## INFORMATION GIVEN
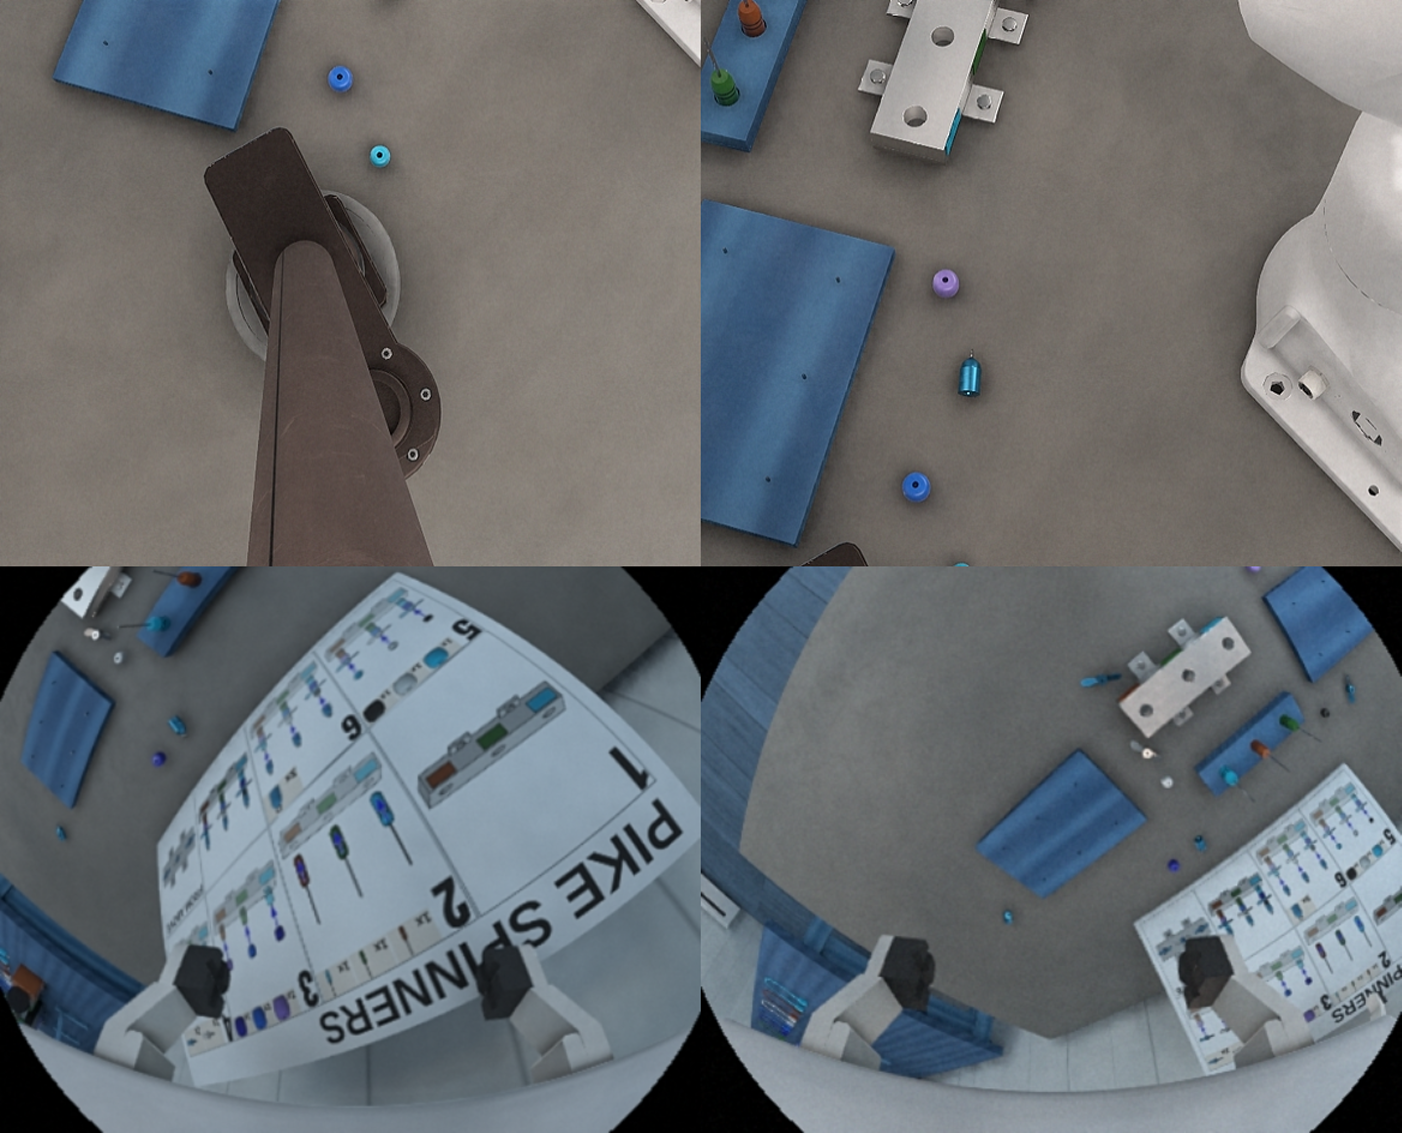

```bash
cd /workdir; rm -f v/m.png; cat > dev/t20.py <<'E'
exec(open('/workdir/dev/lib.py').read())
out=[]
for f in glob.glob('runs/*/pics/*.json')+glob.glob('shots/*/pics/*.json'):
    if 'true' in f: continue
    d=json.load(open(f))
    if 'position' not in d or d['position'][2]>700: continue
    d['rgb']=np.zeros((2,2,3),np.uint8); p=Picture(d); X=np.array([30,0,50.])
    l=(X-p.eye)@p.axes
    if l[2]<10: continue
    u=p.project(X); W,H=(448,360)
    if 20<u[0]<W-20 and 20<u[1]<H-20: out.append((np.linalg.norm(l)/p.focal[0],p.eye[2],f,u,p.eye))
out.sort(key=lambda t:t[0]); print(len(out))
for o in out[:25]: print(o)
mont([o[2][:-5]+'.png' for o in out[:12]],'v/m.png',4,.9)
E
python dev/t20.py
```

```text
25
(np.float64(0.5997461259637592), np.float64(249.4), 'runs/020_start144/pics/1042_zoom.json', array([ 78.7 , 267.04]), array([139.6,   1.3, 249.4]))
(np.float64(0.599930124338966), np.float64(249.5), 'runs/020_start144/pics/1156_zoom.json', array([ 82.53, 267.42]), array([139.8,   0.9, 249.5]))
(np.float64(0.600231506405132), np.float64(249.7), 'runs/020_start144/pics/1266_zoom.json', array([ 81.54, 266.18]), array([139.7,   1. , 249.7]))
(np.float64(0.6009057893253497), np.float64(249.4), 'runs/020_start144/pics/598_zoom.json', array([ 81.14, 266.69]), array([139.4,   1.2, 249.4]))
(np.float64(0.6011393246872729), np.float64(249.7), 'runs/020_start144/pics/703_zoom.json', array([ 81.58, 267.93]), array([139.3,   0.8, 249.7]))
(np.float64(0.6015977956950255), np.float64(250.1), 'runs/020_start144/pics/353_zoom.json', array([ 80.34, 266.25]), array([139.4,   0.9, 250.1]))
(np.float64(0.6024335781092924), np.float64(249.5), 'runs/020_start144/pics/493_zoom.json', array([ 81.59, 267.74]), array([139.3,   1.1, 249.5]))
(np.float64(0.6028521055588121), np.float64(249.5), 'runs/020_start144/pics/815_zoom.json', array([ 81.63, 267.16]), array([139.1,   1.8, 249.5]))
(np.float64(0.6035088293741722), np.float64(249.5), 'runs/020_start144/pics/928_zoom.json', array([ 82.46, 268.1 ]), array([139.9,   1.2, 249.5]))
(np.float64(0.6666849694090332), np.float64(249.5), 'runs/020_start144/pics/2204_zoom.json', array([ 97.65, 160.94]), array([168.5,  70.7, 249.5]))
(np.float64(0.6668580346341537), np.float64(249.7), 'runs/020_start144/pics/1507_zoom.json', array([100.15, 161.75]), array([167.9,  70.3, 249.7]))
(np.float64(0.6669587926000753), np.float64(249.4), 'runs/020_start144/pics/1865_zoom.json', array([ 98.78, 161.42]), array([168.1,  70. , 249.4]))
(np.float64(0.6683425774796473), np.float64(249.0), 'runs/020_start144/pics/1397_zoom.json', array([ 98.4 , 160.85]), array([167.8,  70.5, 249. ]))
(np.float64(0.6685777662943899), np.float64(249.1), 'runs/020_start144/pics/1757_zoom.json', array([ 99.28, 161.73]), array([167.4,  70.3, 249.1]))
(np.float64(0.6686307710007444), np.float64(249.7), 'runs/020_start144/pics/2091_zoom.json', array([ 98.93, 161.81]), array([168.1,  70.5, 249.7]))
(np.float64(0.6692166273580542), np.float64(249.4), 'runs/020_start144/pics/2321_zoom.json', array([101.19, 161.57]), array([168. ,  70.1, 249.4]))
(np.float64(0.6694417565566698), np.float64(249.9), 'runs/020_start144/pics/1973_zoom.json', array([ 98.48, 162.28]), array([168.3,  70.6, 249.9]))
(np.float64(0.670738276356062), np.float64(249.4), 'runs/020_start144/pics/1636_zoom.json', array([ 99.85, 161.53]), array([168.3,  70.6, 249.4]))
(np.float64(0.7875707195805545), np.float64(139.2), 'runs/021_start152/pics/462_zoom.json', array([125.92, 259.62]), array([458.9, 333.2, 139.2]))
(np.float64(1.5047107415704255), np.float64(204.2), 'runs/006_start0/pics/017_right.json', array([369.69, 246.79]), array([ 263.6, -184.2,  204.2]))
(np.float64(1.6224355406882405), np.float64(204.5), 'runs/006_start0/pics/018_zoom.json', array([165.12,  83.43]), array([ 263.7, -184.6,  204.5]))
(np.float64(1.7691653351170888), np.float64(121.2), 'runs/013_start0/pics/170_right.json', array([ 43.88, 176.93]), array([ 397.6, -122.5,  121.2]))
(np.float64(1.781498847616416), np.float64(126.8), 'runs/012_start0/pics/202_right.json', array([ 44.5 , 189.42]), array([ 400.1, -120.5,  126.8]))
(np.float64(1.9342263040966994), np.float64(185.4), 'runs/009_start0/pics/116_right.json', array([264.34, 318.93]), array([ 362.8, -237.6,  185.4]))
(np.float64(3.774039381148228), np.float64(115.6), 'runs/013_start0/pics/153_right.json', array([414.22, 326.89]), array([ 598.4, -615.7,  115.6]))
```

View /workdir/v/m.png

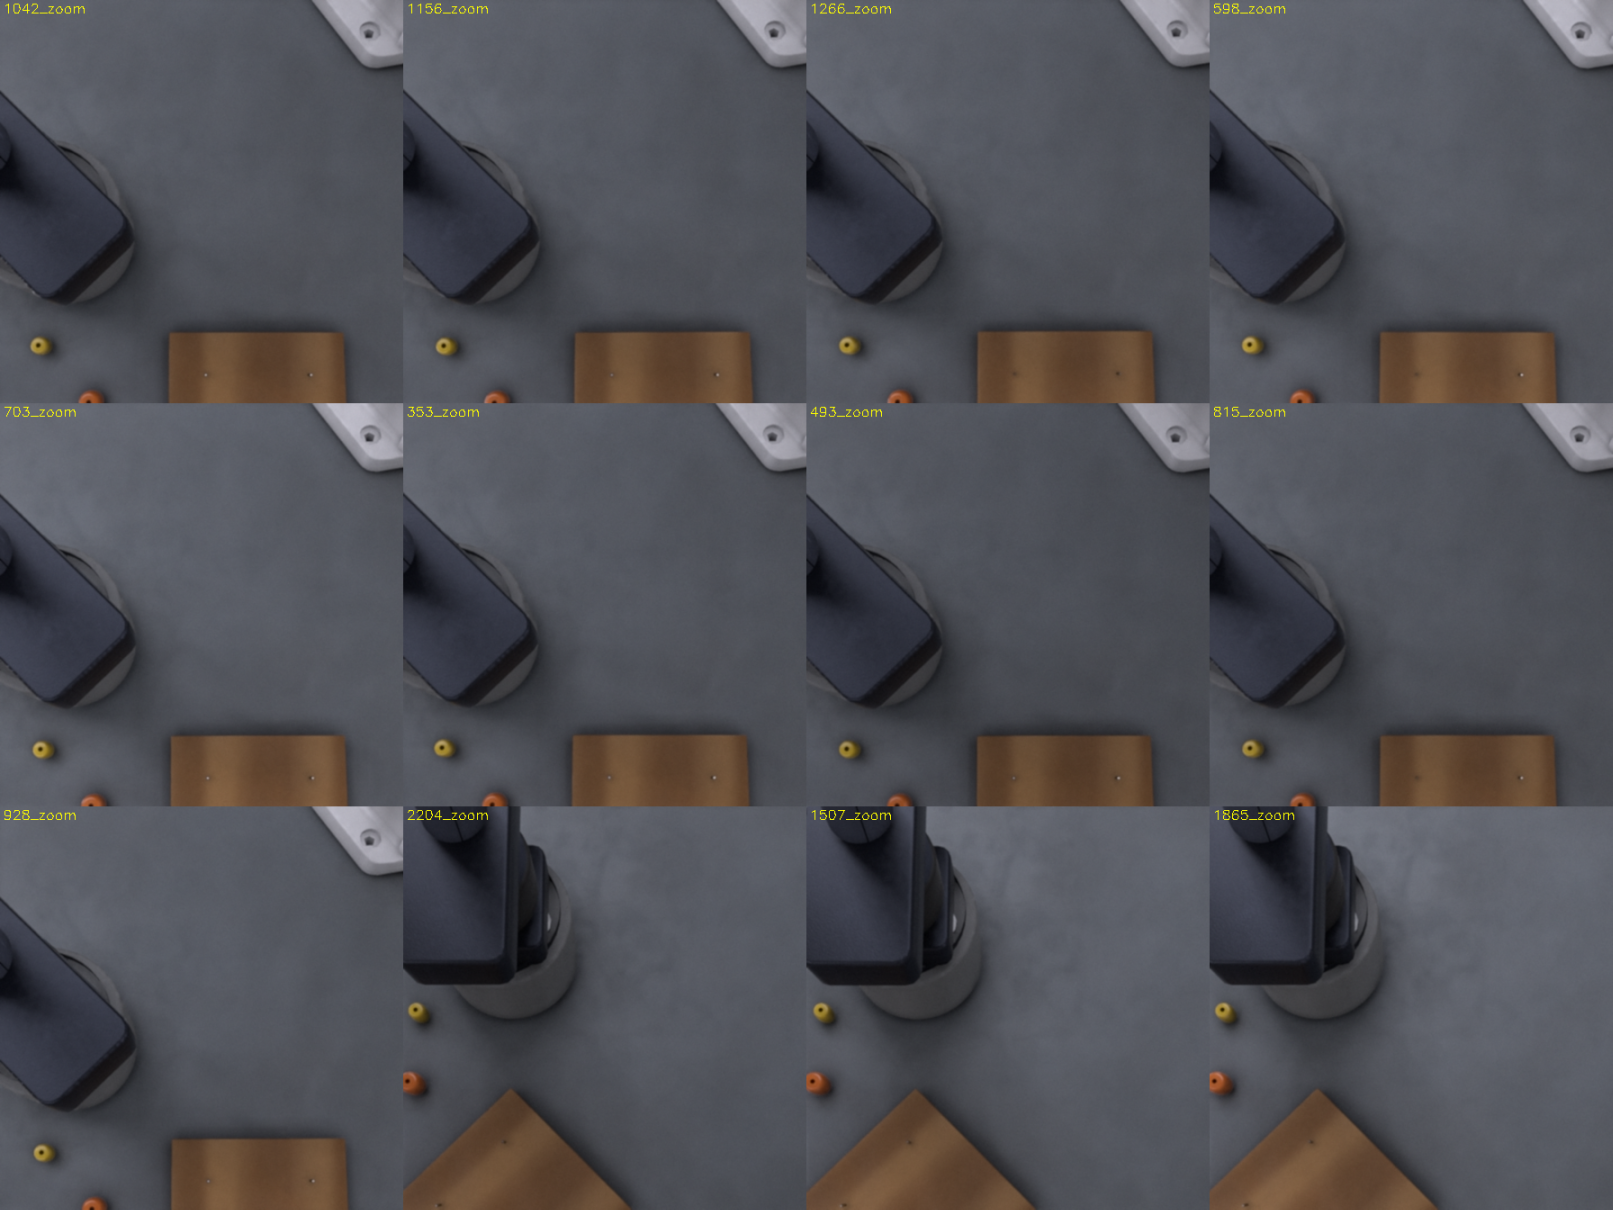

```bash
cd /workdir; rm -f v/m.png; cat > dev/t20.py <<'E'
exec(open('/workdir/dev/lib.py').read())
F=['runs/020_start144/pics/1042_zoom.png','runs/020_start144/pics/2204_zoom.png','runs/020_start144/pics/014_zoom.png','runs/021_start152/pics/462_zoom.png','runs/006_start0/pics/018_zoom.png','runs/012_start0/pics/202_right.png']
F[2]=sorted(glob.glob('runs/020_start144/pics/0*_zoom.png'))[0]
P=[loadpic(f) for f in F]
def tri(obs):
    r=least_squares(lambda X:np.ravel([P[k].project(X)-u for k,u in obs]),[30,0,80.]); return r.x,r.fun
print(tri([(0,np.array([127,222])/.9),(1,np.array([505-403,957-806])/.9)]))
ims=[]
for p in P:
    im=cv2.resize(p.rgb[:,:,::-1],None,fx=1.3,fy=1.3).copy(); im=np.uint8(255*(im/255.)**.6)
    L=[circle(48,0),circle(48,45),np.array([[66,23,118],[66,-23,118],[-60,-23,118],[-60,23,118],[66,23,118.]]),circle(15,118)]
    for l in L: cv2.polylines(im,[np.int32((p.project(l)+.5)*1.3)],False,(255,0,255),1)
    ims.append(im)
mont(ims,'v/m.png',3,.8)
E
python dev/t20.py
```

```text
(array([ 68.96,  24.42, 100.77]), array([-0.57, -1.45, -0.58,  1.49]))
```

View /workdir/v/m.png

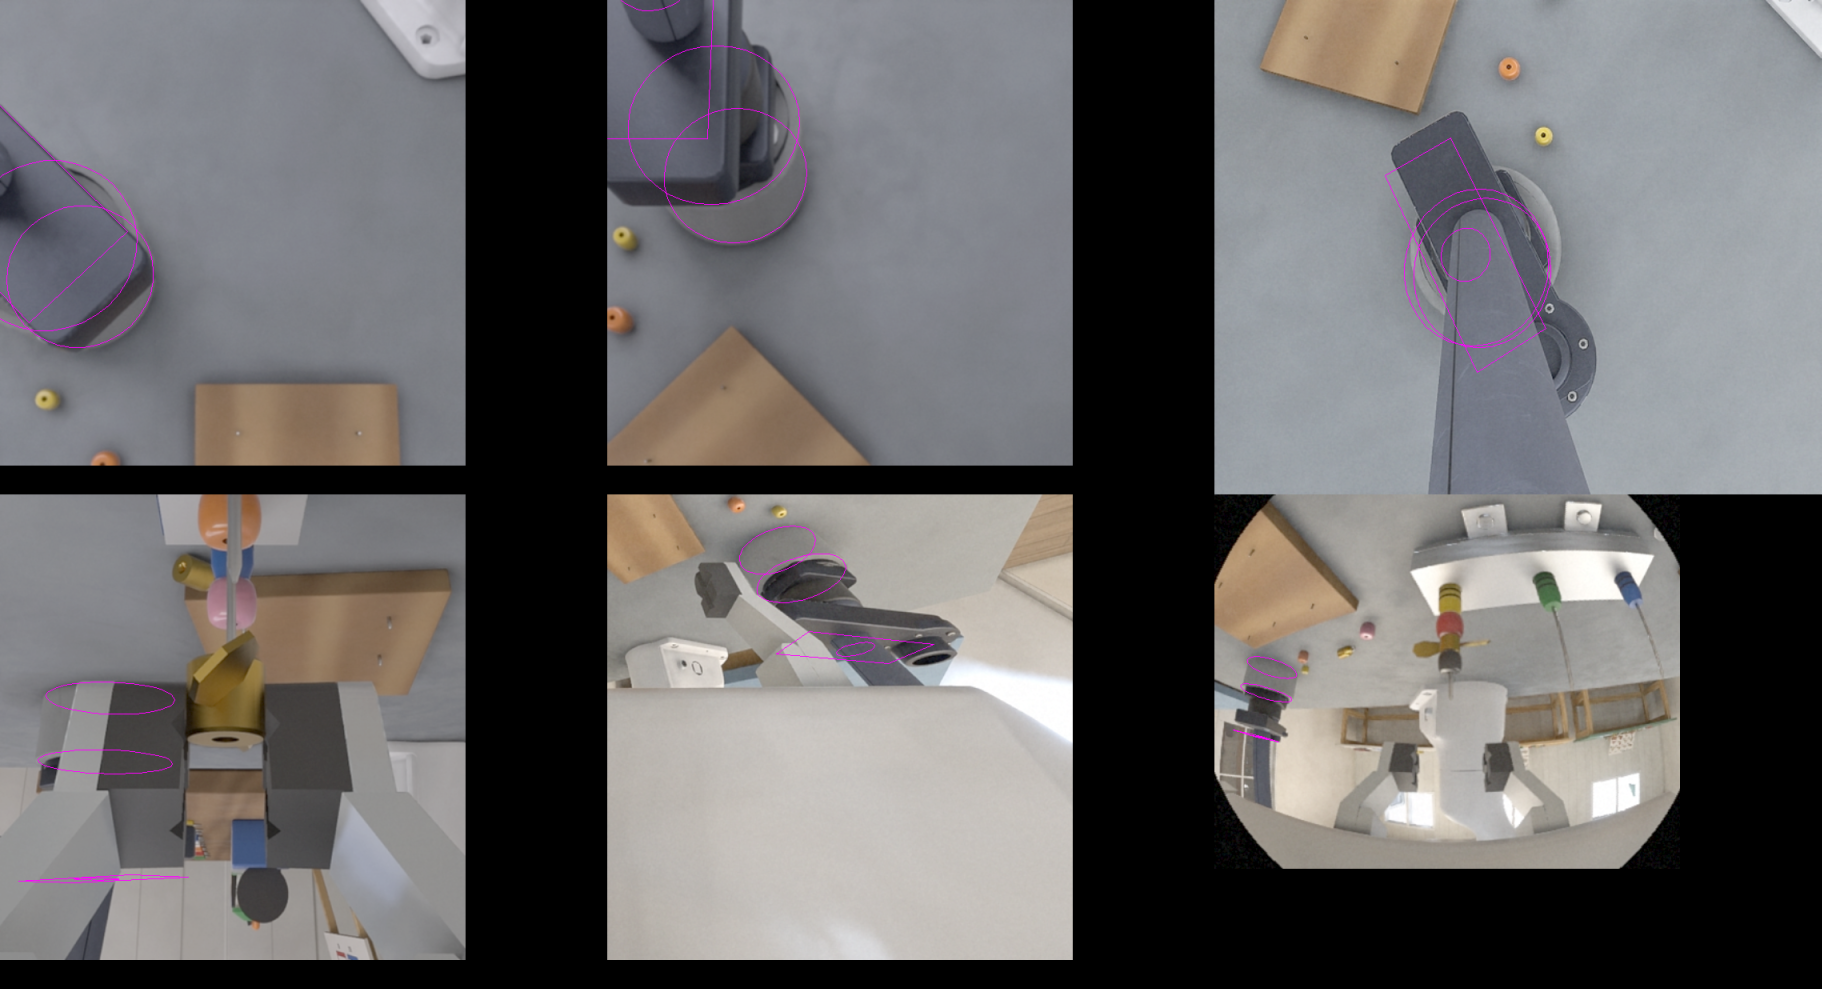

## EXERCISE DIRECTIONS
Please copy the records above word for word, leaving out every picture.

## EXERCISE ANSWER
```bash
cd /workdir; rm -f v/m.png; cat > dev/t20.py <<'E'
exec(open('/workdir/dev/lib.py').read())
out=[]
for f in glob.glob('runs/*/pics/*.json')+glob.glob('shots/*/pics/*.json'):
    if 'true' in f: continue
    d=json.load(open(f))
    if 'position' not in d or d['position'][2]>700: continue
    d['rgb']=np.zeros((2,2,3),np.uint8); p=Picture(d); X=np.array([30,0,50.])
    l=(X-p.eye)@p.axes
    if l[2]<10: continue
    u=p.project(X); W,H=(448,360)
    if 20<u[0]<W-20 and 20<u[1]<H-20: out.append((np.linalg.norm(l)/p.focal[0],p.eye[2],f,u,p.eye))
out.sort(key=lambda t:t[0]); print(len(out))
for o in out[:25]: print(o)
mont([o[2][:-5]+'.png' for o in out[:12]],'v/m.png',4,.9)
E
python dev/t20.py
```

```text
25
(np.float64(0.5997461259637592), np.float64(249.4), 'runs/020_start144/pics/1042_zoom.json', array([ 78.7 , 267.04]), array([139.6,   1.3, 249.4]))
(np.float64(0.599930124338966), np.float64(249.5), 'runs/020_start144/pics/1156_zoom.json', array([ 82.53, 267.42]), array([139.8,   0.9, 249.5]))
(np.float64(0.600231506405132), np.float64(249.7), 'runs/020_start144/pics/1266_zoom.json', array([ 81.54, 266.18]), array([139.7,   1. , 249.7]))
(np.float64(0.6009057893253497), np.float64(249.4), 'runs/020_start144/pics/598_zoom.json', array([ 81.14, 266.69]), array([139.4,   1.2, 249.4]))
(np.float64(0.6011393246872729), np.float64(249.7), 'runs/020_start144/pics/703_zoom.json', array([ 81.58, 267.93]), array([139.3,   0.8, 249.7]))
(np.float64(0.6015977956950255), np.float64(250.1), 'runs/020_start144/pics/353_zoom.json', array([ 80.34, 266.25]), array([139.4,   0.9, 250.1]))
(np.float64(0.6024335781092924), np.float64(249.5), 'runs/020_start144/pics/493_zoom.json', array([ 81.59, 267.74]), array([139.3,   1.1, 249.5]))
(np.float64(0.6028521055588121), np.float64(249.5), 'runs/020_start144/pics/815_zoom.json', array([ 81.63, 267.16]), array([139.1,   1.8, 249.5]))
(np.float64(0.6035088293741722), np.float64(249.5), 'runs/020_start144/pics/928_zoom.json', array([ 82.46, 268.1 ]), array([139.9,   1.2, 249.5]))
(np.float64(0.6666849694090332), np.float64(249.5), 'runs/020_start144/pics/2204_zoom.json', array([ 97.65, 160.94]), array([168.5,  70.7, 249.5]))
(np.float64(0.6668580346341537), np.float64(249.7), 'runs/020_start144/pics/1507_zoom.json', array([100.15, 161.75]), array([167.9,  70.3, 249.7]))
(np.float64(0.6669587926000753), np.float64(249.4), 'runs/020_start144/pics/1865_zoom.json', array([ 98.78, 161.42]), array([168.1,  70. , 249.4]))
(np.float64(0.6683425774796473), np.float64(249.0), 'runs/020_start144/pics/1397_zoom.json', array([ 98.4 , 160.85]), array([167.8,  70.5, 249. ]))
(np.float64(0.6685777662943899), np.float64(249.1), 'runs/020_start144/pics/1757_zoom.json', array([ 99.28, 161.73]), array([167.4,  70.3, 249.1]))
(np.float64(0.6686307710007444), np.float64(249.7), 'runs/020_start144/pics/2091_zoom.json', array([ 98.93, 161.81]), array([168.1,  70.5, 249.7]))
(np.float64(0.6692166273580542), np.float64(249.4), 'runs/020_start144/pics/2321_zoom.json', array([101.19, 161.57]), array([168. ,  70.1, 249.4]))
(np.float64(0.6694417565566698), np.float64(249.9), 'runs/020_start144/pics/1973_zoom.json', array([ 98.48, 162.28]), array([168.3,  70.6, 249.9]))
(np.float64(0.670738276356062), np.float64(249.4), 'runs/020_start144/pics/1636_zoom.json', array([ 99.85, 161.53]), array([168.3,  70.6, 249.4]))
(np.float64(0.7875707195805545), np.float64(139.2), 'runs/021_start152/pics/462_zoom.json', array([125.92, 259.62]), array([458.9, 333.2, 139.2]))
(np.float64(1.5047107415704255), np.float64(204.2), 'runs/006_start0/pics/017_right.json', array([369.69, 246.79]), array([ 263.6, -184.2,  204.2]))
(np.float64(1.6224355406882405), np.float64(204.5), 'runs/006_start0/pics/018_zoom.json', array([165.12,  83.43]), array([ 263.7, -184.6,  204.5]))
(np.float64(1.7691653351170888), np.float64(121.2), 'runs/013_start0/pics/170_right.json', array([ 43.88, 176.93]), array([ 397.6, -122.5,  121.2]))
(np.float64(1.781498847616416), np.float64(126.8), 'runs/012_start0/pics/202_right.json', array([ 44.5 , 189.42]), array([ 400.1, -120.5,  126.8]))
(np.float64(1.9342263040966994), np.float64(185.4), 'runs/009_start0/pics/116_right.json', array([264.34, 318.93]), array([ 362.8, -237.6,  185.4]))
(np.float64(3.774039381148228), np.float64(115.6), 'runs/013_start0/pics/153_right.json', array([414.22, 326.89]), array([ 598.4, -615.7,  115.6]))
```

View /workdir/v/m.png


```bash
cd /workdir; rm -f v/m.png; cat > dev/t20.py <<'E'
exec(open('/workdir/dev/lib.py').read())
F=['runs/020_start144/pics/1042_zoom.png','runs/020_start144/pics/2204_zoom.png','runs/020_start144/pics/014_zoom.png','runs/021_start152/pics/462_zoom.png','runs/006_start0/pics/018_zoom.png','runs/012_start0/pics/202_right.png']
F[2]=sorted(glob.glob('runs/020_start144/pics/0*_zoom.png'))[0]
P=[loadpic(f) for f in F]
def tri(obs):
    r=least_squares(lambda X:np.ravel([P[k].project(X)-u for k,u in obs]),[30,0,80.]); return r.x,r.fun
print(tri([(0,np.array([127,222])/.9),(1,np.array([505-403,957-806])/.9)]))
ims=[]
for p in P:
    im=cv2.resize(p.rgb[:,:,::-1],None,fx=1.3,fy=1.3).copy(); im=np.uint8(255*(im/255.)**.6)
    L=[circle(48,0),circle(48,45),np.array([[66,23,118],[66,-23,118],[-60,-23,118],[-60,23,118],[66,23,118.]]),circle(15,118)]
    for l in L: cv2.polylines(im,[np.int32((p.project(l)+.5)*1.3)],False,(255,0,255),1)
    ims.append(im)
mont(ims,'v/m.png',3,.8)
E
python dev/t20.py
```

```text
(array([ 68.96,  24.42, 100.77]), array([-0.57, -1.45, -0.58,  1.49]))
```

View /workdir/v/m.png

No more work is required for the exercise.